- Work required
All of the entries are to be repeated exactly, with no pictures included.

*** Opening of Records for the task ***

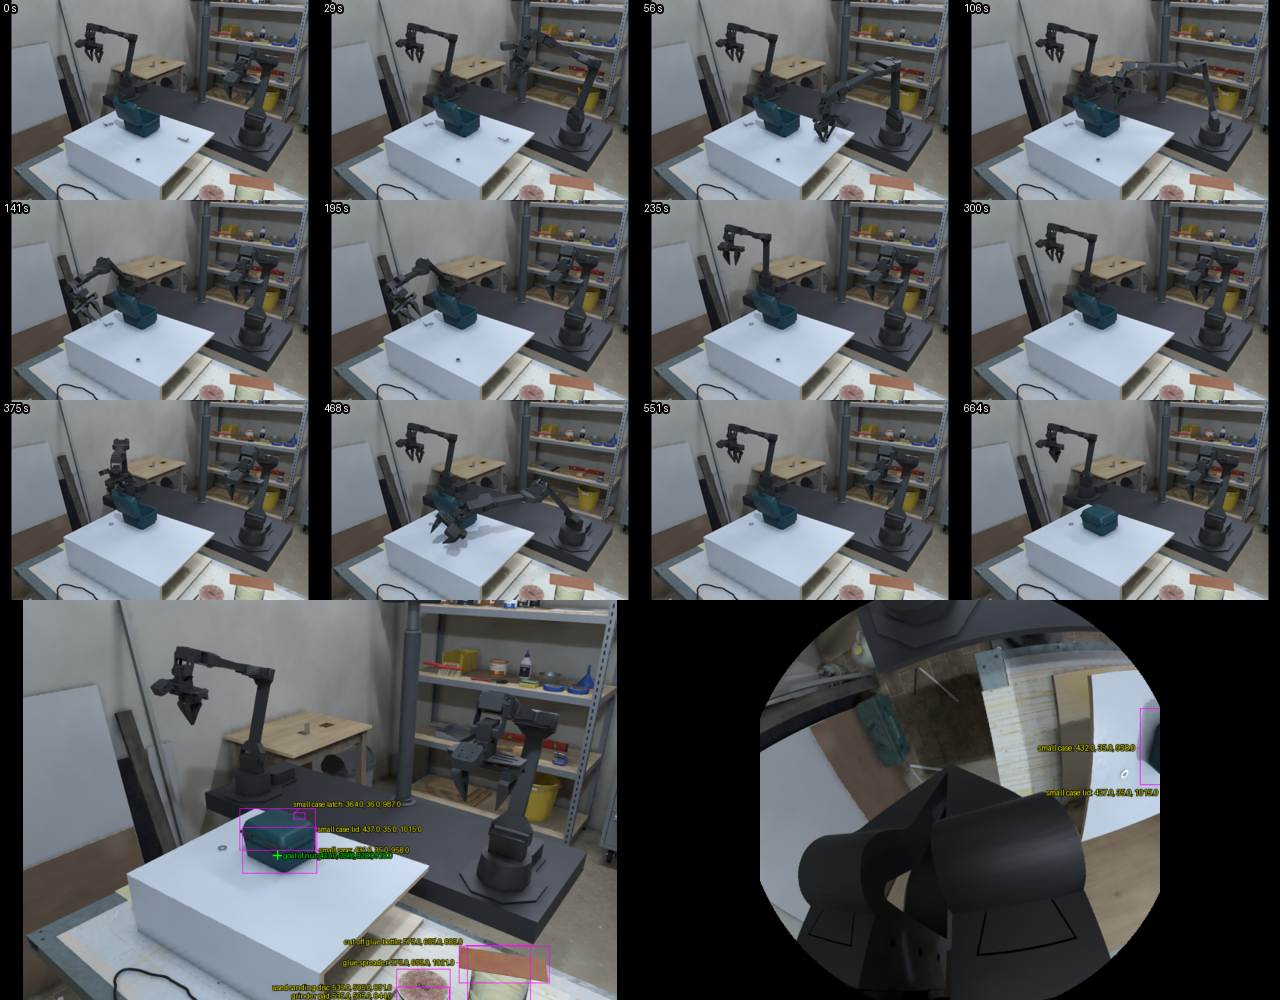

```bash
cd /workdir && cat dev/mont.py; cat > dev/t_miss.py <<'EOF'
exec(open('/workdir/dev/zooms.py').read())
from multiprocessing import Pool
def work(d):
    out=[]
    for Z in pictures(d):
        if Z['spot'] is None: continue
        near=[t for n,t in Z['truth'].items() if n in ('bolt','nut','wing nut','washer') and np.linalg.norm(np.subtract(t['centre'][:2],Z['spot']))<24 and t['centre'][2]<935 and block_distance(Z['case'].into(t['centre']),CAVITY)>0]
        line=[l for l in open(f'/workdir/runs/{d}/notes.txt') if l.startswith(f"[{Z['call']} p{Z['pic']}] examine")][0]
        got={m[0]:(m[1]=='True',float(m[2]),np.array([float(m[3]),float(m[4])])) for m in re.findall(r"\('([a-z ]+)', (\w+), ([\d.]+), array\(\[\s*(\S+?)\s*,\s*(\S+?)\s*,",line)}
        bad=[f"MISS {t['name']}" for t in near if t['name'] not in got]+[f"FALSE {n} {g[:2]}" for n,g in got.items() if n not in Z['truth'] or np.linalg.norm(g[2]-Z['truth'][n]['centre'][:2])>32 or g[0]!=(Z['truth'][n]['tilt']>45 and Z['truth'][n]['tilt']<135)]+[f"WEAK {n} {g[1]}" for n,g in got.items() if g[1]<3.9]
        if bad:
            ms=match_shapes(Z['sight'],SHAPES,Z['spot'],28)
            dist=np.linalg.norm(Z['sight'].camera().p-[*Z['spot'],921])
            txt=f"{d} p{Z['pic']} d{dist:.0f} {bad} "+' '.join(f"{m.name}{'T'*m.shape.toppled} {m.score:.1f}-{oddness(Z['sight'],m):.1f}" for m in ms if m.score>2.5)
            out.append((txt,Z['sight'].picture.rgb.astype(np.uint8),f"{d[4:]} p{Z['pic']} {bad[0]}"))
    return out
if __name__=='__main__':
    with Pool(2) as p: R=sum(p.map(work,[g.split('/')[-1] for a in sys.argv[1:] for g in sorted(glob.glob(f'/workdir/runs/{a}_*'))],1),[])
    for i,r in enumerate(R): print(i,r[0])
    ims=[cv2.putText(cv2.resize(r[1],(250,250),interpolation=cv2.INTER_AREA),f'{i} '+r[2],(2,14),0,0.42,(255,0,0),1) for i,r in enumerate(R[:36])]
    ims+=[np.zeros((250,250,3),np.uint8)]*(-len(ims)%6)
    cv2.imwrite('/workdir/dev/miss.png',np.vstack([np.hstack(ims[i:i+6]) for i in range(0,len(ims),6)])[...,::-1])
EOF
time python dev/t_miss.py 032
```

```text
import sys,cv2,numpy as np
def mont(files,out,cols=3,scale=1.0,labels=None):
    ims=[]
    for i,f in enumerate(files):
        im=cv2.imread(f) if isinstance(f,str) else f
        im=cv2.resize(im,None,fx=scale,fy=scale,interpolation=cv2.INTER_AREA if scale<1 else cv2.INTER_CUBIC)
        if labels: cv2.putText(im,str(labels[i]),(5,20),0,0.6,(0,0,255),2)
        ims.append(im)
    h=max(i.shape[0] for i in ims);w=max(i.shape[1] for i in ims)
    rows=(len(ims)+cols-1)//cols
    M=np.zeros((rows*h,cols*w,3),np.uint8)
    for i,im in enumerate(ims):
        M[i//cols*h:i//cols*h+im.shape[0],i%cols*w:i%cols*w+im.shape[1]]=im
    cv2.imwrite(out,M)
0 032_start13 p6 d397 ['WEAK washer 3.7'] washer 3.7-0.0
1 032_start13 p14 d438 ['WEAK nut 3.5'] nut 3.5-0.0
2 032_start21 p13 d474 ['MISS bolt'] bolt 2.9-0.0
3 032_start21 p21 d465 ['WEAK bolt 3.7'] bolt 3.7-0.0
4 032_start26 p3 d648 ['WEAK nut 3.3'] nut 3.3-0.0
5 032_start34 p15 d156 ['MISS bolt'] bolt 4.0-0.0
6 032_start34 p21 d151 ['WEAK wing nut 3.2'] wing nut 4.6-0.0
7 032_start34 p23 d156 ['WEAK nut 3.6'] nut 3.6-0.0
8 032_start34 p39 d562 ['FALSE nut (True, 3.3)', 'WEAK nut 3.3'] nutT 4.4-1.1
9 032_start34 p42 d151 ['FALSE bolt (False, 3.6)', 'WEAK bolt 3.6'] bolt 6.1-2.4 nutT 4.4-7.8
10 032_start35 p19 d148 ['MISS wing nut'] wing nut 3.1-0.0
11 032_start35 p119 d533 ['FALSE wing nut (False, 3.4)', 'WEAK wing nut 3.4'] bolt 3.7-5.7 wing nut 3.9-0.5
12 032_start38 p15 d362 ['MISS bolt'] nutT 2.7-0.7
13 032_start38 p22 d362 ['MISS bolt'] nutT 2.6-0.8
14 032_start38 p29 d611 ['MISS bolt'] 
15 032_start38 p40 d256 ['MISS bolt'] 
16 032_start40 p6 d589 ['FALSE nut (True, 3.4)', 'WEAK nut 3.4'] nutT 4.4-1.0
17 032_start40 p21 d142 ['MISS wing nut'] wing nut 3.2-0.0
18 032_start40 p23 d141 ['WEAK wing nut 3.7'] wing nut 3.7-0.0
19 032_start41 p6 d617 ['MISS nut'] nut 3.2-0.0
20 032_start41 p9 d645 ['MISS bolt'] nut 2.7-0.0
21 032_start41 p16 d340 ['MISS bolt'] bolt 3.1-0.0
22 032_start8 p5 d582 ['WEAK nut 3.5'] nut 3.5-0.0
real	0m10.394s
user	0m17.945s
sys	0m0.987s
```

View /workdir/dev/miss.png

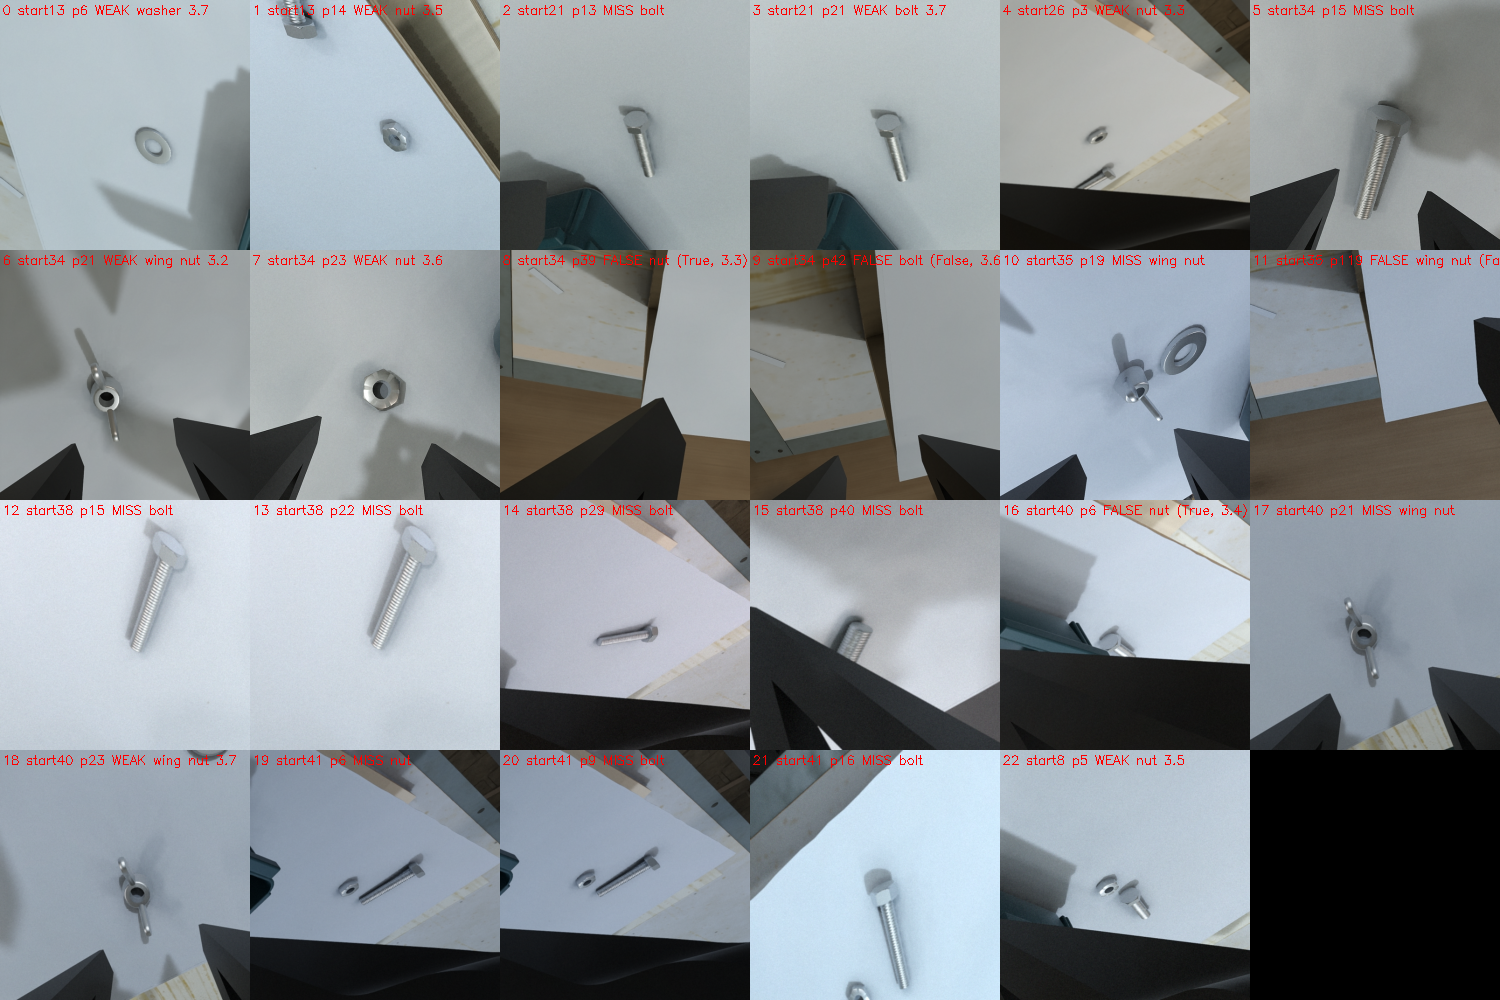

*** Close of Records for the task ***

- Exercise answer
```bash
cd /workdir && cat dev/mont.py; cat > dev/t_miss.py <<'EOF'
exec(open('/workdir/dev/zooms.py').read())
from multiprocessing import Pool
def work(d):
    out=[]
    for Z in pictures(d):
        if Z['spot'] is None: continue
        near=[t for n,t in Z['truth'].items() if n in ('bolt','nut','wing nut','washer') and np.linalg.norm(np.subtract(t['centre'][:2],Z['spot']))<24 and t['centre'][2]<935 and block_distance(Z['case'].into(t['centre']),CAVITY)>0]
        line=[l for l in open(f'/workdir/runs/{d}/notes.txt') if l.startswith(f"[{Z['call']} p{Z['pic']}] examine")][0]
        got={m[0]:(m[1]=='True',float(m[2]),np.array([float(m[3]),float(m[4])])) for m in re.findall(r"\('([a-z ]+)', (\w+), ([\d.]+), array\(\[\s*(\S+?)\s*,\s*(\S+?)\s*,",line)}
        bad=[f"MISS {t['name']}" for t in near if t['name'] not in got]+[f"FALSE {n} {g[:2]}" for n,g in got.items() if n not in Z['truth'] or np.linalg.norm(g[2]-Z['truth'][n]['centre'][:2])>32 or g[0]!=(Z['truth'][n]['tilt']>45 and Z['truth'][n]['tilt']<135)]+[f"WEAK {n} {g[1]}" for n,g in got.items() if g[1]<3.9]
        if bad:
            ms=match_shapes(Z['sight'],SHAPES,Z['spot'],28)
            dist=np.linalg.norm(Z['sight'].camera().p-[*Z['spot'],921])
            txt=f"{d} p{Z['pic']} d{dist:.0f} {bad} "+' '.join(f"{m.name}{'T'*m.shape.toppled} {m.score:.1f}-{oddness(Z['sight'],m):.1f}" for m in ms if m.score>2.5)
            out.append((txt,Z['sight'].picture.rgb.astype(np.uint8),f"{d[4:]} p{Z['pic']} {bad[0]}"))
    return out
if __name__=='__main__':
    with Pool(2) as p: R=sum(p.map(work,[g.split('/')[-1] for a in sys.argv[1:] for g in sorted(glob.glob(f'/workdir/runs/{a}_*'))],1),[])
    for i,r in enumerate(R): print(i,r[0])
    ims=[cv2.putText(cv2.resize(r[1],(250,250),interpolation=cv2.INTER_AREA),f'{i} '+r[2],(2,14),0,0.42,(255,0,0),1) for i,r in enumerate(R[:36])]
    ims+=[np.zeros((250,250,3),np.uint8)]*(-len(ims)%6)
    cv2.imwrite('/workdir/dev/miss.png',np.vstack([np.hstack(ims[i:i+6]) for i in range(0,len(ims),6)])[...,::-1])
EOF
time python dev/t_miss.py 032
```

```text
import sys,cv2,numpy as np
def mont(files,out,cols=3,scale=1.0,labels=None):
    ims=[]
    for i,f in enumerate(files):
        im=cv2.imread(f) if isinstance(f,str) else f
        im=cv2.resize(im,None,fx=scale,fy=scale,interpolation=cv2.INTER_AREA if scale<1 else cv2.INTER_CUBIC)
        if labels: cv2.putText(im,str(labels[i]),(5,20),0,0.6,(0,0,255),2)
        ims.append(im)
    h=max(i.shape[0] for i in ims);w=max(i.shape[1] for i in ims)
    rows=(len(ims)+cols-1)//cols
    M=np.zeros((rows*h,cols*w,3),np.uint8)
    for i,im in enumerate(ims):
        M[i//cols*h:i//cols*h+im.shape[0],i%cols*w:i%cols*w+im.shape[1]]=im
    cv2.imwrite(out,M)
0 032_start13 p6 d397 ['WEAK washer 3.7'] washer 3.7-0.0
1 032_start13 p14 d438 ['WEAK nut 3.5'] nut 3.5-0.0
2 032_start21 p13 d474 ['MISS bolt'] bolt 2.9-0.0
3 032_start21 p21 d465 ['WEAK bolt 3.7'] bolt 3.7-0.0
4 032_start26 p3 d648 ['WEAK nut 3.3'] nut 3.3-0.0
5 032_start34 p15 d156 ['MISS bolt'] bolt 4.0-0.0
6 032_start34 p21 d151 ['WEAK wing nut 3.2'] wing nut 4.6-0.0
7 032_start34 p23 d156 ['WEAK nut 3.6'] nut 3.6-0.0
8 032_start34 p39 d562 ['FALSE nut (True, 3.3)', 'WEAK nut 3.3'] nutT 4.4-1.1
9 032_start34 p42 d151 ['FALSE bolt (False, 3.6)', 'WEAK bolt 3.6'] bolt 6.1-2.4 nutT 4.4-7.8
10 032_start35 p19 d148 ['MISS wing nut'] wing nut 3.1-0.0
11 032_start35 p119 d533 ['FALSE wing nut (False, 3.4)', 'WEAK wing nut 3.4'] bolt 3.7-5.7 wing nut 3.9-0.5
12 032_start38 p15 d362 ['MISS bolt'] nutT 2.7-0.7
13 032_start38 p22 d362 ['MISS bolt'] nutT 2.6-0.8
14 032_start38 p29 d611 ['MISS bolt'] 
15 032_start38 p40 d256 ['MISS bolt'] 
16 032_start40 p6 d589 ['FALSE nut (True, 3.4)', 'WEAK nut 3.4'] nutT 4.4-1.0
17 032_start40 p21 d142 ['MISS wing nut'] wing nut 3.2-0.0
18 032_start40 p23 d141 ['WEAK wing nut 3.7'] wing nut 3.7-0.0
19 032_start41 p6 d617 ['MISS nut'] nut 3.2-0.0
20 032_start41 p9 d645 ['MISS bolt'] nut 2.7-0.0
21 032_start41 p16 d340 ['MISS bolt'] bolt 3.1-0.0
22 032_start8 p5 d582 ['WEAK nut 3.5'] nut 3.5-0.0
real	0m10.394s
user	0m17.945s
sys	0m0.987s
```

View /workdir/dev/miss.png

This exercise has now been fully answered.